Bagé
- Full name: Grêmio Esportivo Bagé
- Nickname(s): Jalde-negro (Black Jalde)
- Founded: August 5, 1920
- Ground: Pedra Moura
- Capacity: 10,000
- Chairman: Carlos Alberto Ducos
- League: Campeonato Gaúcho Série A2
| Home colours | Away colours |

= Grêmio Esportivo Bagé =

Grêmio Esportivo Bagé, commonly referred to as Bagé, is a Brazilian football club based in Bagé, Rio Grande do Sul. It currently plays in Campeonato Gaúcho Série A2, the second level of the Rio Grande do Sul state football league.

==History==

Grêmio Esportivo Bagé was founded on August 5, 1920. The club results of the union of two other local teams, the 14 de Julho and Rio Branco.

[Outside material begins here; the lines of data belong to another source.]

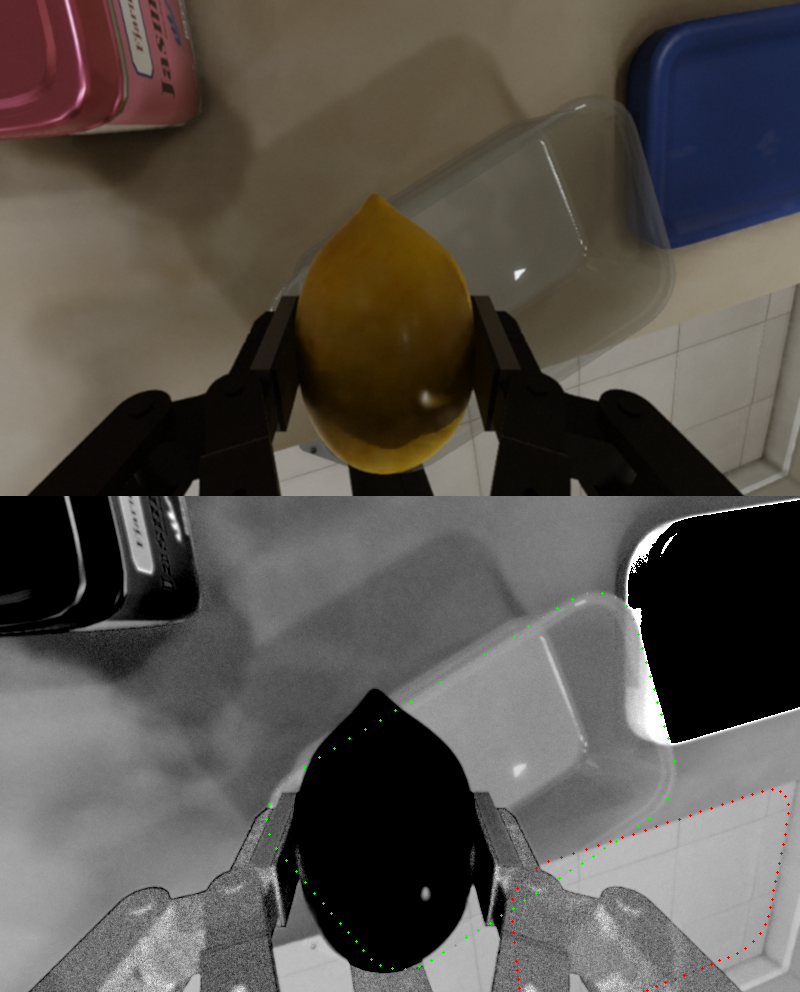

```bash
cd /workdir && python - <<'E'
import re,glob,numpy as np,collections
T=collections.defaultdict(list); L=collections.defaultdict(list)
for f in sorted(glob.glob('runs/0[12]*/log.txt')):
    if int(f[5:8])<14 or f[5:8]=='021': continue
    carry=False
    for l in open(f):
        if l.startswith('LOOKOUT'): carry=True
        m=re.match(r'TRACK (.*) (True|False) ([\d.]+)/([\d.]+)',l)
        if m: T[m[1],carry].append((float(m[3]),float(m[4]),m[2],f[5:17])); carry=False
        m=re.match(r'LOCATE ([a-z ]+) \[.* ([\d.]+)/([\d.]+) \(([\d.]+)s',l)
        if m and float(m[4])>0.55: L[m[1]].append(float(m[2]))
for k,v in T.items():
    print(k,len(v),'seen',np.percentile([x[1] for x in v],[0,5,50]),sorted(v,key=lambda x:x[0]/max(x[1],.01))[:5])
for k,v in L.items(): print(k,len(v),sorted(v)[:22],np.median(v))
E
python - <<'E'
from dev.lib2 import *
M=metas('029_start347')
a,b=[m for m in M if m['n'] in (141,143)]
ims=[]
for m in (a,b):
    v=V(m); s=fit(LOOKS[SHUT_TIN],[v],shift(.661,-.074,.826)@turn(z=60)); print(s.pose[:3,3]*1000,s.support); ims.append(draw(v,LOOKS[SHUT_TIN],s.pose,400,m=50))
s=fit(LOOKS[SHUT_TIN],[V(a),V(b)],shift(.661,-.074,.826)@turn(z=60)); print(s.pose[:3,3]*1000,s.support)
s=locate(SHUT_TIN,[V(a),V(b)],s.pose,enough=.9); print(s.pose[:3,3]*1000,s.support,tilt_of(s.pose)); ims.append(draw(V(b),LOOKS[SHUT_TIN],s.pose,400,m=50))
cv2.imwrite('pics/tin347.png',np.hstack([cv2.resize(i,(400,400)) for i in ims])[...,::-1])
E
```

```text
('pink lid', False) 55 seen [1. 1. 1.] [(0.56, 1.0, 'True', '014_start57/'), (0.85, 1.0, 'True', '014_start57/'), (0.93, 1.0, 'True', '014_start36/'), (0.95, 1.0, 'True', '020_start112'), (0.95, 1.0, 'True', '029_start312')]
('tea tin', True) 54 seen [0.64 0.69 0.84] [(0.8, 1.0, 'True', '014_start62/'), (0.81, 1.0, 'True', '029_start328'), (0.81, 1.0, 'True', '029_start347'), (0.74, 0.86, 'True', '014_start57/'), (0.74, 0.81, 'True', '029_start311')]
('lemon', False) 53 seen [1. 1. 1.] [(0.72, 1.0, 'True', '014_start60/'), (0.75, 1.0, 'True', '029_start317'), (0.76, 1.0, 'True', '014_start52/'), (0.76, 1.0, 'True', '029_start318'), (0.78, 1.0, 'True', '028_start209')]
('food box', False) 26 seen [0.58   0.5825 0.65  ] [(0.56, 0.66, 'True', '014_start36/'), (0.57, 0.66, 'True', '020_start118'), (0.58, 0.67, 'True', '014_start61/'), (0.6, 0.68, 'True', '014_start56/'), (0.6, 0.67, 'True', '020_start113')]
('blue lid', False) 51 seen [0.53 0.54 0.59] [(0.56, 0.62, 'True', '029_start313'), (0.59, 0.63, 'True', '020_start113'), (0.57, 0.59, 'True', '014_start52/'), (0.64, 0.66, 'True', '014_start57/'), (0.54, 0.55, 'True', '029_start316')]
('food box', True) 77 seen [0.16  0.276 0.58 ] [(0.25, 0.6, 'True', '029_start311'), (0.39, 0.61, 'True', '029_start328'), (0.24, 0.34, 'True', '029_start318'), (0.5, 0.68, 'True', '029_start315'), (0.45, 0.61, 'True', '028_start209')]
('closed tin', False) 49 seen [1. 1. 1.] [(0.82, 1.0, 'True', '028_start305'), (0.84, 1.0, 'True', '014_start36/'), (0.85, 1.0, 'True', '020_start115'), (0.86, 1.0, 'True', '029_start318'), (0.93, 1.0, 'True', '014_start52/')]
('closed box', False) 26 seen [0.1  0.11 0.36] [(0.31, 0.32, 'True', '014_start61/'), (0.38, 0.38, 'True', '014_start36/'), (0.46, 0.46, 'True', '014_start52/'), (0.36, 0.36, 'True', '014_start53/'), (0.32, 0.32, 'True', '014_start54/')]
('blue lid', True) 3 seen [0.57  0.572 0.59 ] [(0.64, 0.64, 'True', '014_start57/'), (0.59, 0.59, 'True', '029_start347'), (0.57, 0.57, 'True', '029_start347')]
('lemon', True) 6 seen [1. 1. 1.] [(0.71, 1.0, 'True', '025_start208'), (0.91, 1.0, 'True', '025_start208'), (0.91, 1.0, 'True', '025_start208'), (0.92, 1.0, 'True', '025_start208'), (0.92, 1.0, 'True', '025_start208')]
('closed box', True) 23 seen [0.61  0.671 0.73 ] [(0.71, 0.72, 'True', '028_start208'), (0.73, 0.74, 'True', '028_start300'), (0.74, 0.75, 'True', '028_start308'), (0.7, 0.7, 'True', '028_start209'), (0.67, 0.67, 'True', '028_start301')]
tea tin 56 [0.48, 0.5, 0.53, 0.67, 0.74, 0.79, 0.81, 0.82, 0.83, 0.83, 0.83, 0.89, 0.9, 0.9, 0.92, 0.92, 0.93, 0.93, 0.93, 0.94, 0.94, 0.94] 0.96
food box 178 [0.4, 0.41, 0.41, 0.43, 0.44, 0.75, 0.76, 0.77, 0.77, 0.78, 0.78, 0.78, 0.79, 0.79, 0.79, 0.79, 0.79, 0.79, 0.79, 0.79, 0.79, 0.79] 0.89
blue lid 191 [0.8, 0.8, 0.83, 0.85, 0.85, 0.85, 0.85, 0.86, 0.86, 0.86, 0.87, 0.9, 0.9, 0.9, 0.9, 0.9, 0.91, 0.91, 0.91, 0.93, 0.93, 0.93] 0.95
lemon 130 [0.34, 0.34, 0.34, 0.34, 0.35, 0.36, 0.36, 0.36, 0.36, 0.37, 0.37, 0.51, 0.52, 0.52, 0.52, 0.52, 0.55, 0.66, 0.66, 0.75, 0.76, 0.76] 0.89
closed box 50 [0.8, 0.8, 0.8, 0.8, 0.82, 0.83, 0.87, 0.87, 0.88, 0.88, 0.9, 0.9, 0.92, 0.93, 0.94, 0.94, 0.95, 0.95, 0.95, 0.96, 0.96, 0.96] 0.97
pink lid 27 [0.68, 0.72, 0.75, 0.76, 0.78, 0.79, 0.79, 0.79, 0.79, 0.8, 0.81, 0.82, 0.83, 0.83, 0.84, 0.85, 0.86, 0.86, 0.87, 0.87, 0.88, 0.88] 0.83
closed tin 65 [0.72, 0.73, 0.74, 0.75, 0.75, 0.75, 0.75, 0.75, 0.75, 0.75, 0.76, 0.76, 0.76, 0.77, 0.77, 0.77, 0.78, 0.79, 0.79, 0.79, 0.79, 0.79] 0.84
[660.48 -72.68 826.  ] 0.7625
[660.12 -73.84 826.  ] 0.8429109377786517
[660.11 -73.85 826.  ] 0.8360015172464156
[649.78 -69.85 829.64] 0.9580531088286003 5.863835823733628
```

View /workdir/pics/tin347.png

In relation to the colors, it inherits of Rio Branco the yellow and of the July 14 the black, becoming the traditional gold-black.

===Founders===
(in alphabetical order)

•Dr. Átila Vinhas
•Dr. Carlos Brasil
•Florêncio Py Lima
•José Maria Parera
•Leonardo Teixeira
•Leonidio Malafaia
•Nélson Osório Ripalda
•Paulino Brandi
•Dr. Sílvio Vinhas
•Dr. Valandro
•Virato Azambuja

===The First Management===

President: Alípio Pereira Costa

Treasurer: Sargento Osório

Secretary:Austeclino Guaspe

Captain: Rafael Médice

==Honours==
===State===
- Campeonato Gaúcho
  - Winners (1): 1925
  - Runners-up (5): 1927, 1928, 1940, 1944, 1957
- Copa Governador do Estado
  - Winners (1): 1974
- Campeonato Gaúcho Série A2
  - Winners (3): 1964, 1982, 1985
- Campeonato Gaúcho Série B
  - Runners-up (2): 2017, 2022
- Campeonato do Interior Gaúcho
  - Winners (6): 1925, 1927, 1928, 1940, 1944, 1957
- Copa Cícero Soares
  - Winners (1): 1977

===City===
- Campeonato Citadino de Bagé
  - Winners (23): 1922, 1924, 1925, 1927, 1928, 1931, 1932, 1933, 1936, 1939, 1940, 1942, 1944, 1949, 1951, 1952, 1953, 1954, 1955, 1957, 1971, 1975, 1976
- Copa Centenário de Bagé
  - Winners (1): 1959
- Taça Cidade de Bagé
  - Winners (1): 1976

==Rio Grande do Sul First Division Records==

| Year | Position | Year | Position | Year | Position | Year | Position |
| 1922 | 4th | 1940 | 2nd | 1971 | 9th | 1979 | 15th |
| 1925 | 1st | 1942 | 4th | 1973 | 8th | 1980 | 14th |
| 1926 | * | 1944 | 2nd | 1975 | 8th | 1983 | 11th |
| 1927 | 2nd | 1949 | 5th | 1976 | 12th | 1984 | 14th |
| 1928 | 2nd | 1953 | 5th | 1977 | 9th | 1986 | 14th |
| 1929 | * | 1957 | 2nd | 1978 | 10th | 1994 | 20th |  |

- Currently Bagé participates in the Second Division of the Rio Grande do Sul (since 1995).

==Stadium==

- Name: Pedra Moura
- Capacity: 10,000
It was inaugurated in the beginning of the twenties.

==The mascot==

The mascot is a bee. Chosen by the colors, but also by the work in group and ferocious attacks.

==Rival==

Bagé's greatest rival is Guarany. The derby between the clubs is called 'Ba-Gua', and it is played there is more than 85 years.